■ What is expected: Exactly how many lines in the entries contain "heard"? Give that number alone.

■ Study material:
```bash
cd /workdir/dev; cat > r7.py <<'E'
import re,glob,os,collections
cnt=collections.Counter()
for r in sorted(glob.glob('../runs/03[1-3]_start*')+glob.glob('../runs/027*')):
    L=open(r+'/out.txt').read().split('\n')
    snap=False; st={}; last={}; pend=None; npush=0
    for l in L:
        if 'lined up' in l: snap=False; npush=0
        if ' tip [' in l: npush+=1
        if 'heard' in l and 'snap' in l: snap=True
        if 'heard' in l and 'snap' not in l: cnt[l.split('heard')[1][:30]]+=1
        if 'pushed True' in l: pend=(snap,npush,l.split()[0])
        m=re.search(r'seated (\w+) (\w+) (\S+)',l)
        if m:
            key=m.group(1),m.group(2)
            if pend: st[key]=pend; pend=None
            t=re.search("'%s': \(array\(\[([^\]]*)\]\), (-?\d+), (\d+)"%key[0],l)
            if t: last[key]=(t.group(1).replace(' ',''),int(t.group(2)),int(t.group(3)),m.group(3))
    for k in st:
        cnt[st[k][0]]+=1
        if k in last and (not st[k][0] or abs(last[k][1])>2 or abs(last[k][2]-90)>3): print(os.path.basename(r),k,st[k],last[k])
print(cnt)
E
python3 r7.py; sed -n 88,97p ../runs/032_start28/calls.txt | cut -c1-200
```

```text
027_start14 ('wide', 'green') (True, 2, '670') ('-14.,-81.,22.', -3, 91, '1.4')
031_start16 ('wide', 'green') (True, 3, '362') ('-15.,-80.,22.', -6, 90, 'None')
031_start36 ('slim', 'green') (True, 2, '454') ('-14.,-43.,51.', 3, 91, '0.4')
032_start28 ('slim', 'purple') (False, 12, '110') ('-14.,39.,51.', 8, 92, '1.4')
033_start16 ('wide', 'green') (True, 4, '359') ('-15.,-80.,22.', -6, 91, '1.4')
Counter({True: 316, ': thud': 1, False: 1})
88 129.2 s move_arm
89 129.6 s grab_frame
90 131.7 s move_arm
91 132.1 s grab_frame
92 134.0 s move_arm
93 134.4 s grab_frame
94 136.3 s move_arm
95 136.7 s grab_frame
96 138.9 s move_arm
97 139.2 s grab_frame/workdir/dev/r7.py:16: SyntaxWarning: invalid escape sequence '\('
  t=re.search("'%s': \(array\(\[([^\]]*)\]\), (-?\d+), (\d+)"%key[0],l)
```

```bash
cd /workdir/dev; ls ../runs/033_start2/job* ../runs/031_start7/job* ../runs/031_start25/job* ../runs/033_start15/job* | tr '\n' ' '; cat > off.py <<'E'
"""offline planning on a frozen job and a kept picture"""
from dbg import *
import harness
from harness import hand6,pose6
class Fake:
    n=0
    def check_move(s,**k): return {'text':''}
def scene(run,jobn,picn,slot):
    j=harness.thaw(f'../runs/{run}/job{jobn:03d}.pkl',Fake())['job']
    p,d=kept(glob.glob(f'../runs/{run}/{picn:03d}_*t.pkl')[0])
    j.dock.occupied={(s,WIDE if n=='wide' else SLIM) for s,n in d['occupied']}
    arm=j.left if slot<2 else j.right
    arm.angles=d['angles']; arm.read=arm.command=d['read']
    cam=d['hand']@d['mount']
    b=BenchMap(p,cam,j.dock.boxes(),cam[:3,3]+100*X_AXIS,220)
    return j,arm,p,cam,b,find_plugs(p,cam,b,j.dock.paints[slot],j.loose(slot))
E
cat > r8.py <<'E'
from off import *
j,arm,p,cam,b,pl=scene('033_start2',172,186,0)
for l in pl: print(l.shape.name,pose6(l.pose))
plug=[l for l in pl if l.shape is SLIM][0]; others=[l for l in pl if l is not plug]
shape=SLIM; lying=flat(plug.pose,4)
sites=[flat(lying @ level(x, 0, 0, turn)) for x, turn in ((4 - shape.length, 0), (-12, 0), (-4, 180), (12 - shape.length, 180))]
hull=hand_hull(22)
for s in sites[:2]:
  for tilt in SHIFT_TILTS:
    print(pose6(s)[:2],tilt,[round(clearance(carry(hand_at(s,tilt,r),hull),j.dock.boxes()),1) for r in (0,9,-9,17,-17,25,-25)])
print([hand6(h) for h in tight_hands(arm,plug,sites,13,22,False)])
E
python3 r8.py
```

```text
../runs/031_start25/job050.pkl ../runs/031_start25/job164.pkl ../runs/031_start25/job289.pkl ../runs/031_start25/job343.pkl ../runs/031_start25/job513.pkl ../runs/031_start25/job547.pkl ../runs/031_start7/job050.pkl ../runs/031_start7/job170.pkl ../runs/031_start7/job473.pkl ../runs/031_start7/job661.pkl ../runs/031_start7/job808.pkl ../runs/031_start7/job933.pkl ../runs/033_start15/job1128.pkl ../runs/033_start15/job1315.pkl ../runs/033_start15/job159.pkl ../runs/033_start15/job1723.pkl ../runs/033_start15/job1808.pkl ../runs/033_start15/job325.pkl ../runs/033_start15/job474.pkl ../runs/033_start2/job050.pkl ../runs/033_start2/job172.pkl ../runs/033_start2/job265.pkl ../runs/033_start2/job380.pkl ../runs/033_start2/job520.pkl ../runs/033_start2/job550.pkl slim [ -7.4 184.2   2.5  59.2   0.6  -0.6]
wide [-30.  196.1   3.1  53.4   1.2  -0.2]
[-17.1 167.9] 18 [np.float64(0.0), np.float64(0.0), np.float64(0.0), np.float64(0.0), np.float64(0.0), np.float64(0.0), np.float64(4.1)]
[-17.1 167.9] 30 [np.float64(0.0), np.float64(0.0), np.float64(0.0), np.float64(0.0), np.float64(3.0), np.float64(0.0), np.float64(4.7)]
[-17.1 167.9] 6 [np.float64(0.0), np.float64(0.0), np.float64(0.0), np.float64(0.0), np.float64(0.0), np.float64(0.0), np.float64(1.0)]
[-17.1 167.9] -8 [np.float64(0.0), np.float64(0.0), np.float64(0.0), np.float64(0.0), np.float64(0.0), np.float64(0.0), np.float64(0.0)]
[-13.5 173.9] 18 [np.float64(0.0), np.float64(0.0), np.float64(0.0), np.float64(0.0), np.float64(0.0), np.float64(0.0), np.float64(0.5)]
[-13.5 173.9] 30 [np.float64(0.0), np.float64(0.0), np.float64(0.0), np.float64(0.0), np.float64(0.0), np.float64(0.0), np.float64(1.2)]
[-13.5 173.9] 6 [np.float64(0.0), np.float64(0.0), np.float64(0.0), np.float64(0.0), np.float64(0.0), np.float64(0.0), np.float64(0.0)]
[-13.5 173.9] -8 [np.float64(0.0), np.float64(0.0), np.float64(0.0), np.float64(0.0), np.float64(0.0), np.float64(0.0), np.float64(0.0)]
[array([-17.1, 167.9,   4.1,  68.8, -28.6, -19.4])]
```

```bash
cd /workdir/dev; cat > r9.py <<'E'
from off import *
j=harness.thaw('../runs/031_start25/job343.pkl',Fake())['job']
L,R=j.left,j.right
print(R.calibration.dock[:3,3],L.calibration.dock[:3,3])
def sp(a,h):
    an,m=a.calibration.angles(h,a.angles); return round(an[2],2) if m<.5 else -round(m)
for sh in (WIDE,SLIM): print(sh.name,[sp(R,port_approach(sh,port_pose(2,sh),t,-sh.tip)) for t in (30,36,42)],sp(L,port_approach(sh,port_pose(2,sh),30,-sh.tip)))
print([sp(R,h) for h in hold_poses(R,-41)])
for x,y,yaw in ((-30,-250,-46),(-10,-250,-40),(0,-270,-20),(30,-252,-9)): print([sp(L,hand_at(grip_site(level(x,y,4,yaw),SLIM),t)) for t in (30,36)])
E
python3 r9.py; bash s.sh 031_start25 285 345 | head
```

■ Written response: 2